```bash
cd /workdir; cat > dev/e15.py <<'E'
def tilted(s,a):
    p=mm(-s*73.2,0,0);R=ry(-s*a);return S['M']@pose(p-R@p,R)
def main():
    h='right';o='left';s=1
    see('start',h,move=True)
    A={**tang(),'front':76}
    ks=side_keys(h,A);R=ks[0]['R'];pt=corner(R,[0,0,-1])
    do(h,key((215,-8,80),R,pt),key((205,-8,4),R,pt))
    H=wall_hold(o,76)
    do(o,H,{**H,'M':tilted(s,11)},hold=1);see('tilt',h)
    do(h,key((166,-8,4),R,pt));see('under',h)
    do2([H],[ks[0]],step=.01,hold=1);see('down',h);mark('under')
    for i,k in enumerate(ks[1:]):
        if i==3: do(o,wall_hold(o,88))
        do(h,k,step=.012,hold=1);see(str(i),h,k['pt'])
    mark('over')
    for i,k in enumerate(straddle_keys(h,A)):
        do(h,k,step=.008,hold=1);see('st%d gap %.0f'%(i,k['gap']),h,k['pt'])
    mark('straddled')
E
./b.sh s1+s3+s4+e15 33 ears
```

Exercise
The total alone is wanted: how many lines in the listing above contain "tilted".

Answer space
2